Beberapa insentif lainnya berupa alokasi anggaran belanja iklan terutama Iklan Layanan Masyarakat kepada media lokal, keringanan cicilan pajak, serta penundaan pembayaran listrik, iuran Badan Penyelenggara Jaminan Sosial (BPJS) Ketenagakerjaan, dan iuran BPJS Kesehatan.
Dengan pemberian insentif tersebut, kata Ketua Komisi Pengaduan dan Penegakan Etika Dewan Pers Arif Zulkifli, bukan justifikasi pemerintah untuk mengekang media melakukan kritik. Demikian juga, itu bukan alasan media untuk mengendurkan kritik kepada pemerintah.
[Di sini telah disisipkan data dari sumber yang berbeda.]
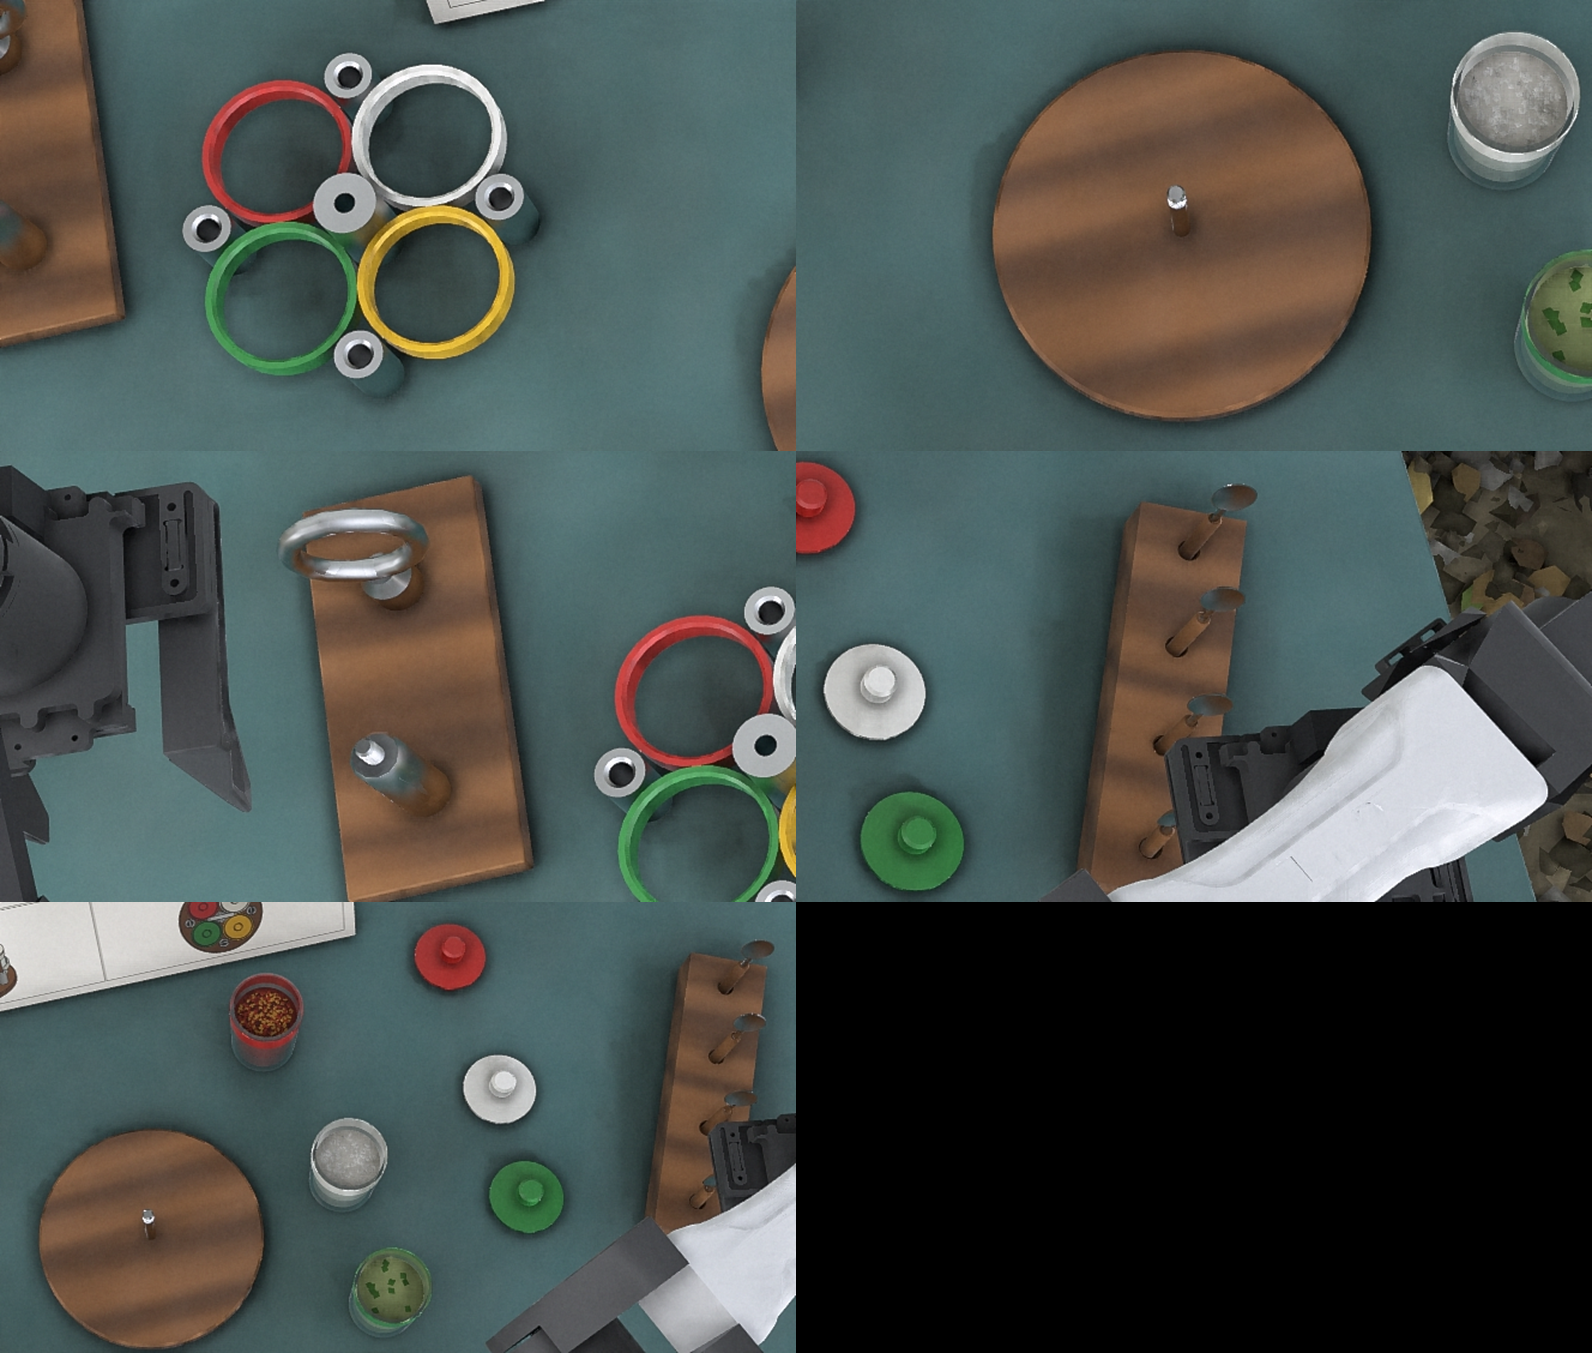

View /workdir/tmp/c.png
”Praktik serupa (pemberian insentif kepada industri media) dijalankan di banyak negara, bahkan di Inggris diinisiasi oleh DPR (Dewan Perwakilan Rakyat). Media harus dibantu, kalau itu tidak dilakukan, siapa yang akan mengontrol pemerintah. Relaksasi (insentif) diberikan oleh negara melalui pemerintah,” kata Arif dalam diskusi tersebut.
Luviana Ariyanti dari Konde.co, yang juga anggota AJI Jakarta, mengatakan, sebagai warga negara, dirinya tidak rela insentif tersebut juga diberikan kepada perusahaan media yang melakukan PHK atau bentuk kekerasan lain, termasuk dalam pemberitaan. Meski banyak media yang kredibel, tak sedikit juga yang mengedepankan sensasional, kekerasan, dan diskriminatif dalam pemberitaan.
”Apakah kita akan membantu media yang semena-mena terhadap jurnalis?” kata dia. Mengutip Roy Thaniago dalam opini di harian Kompas, Luviana menilai perlu ada skema jangka panjang untuk membantu industri media. Salah satunya dengan membentuk badan independen yang mengelola dana bagi jurnalisme seperti di Jerman.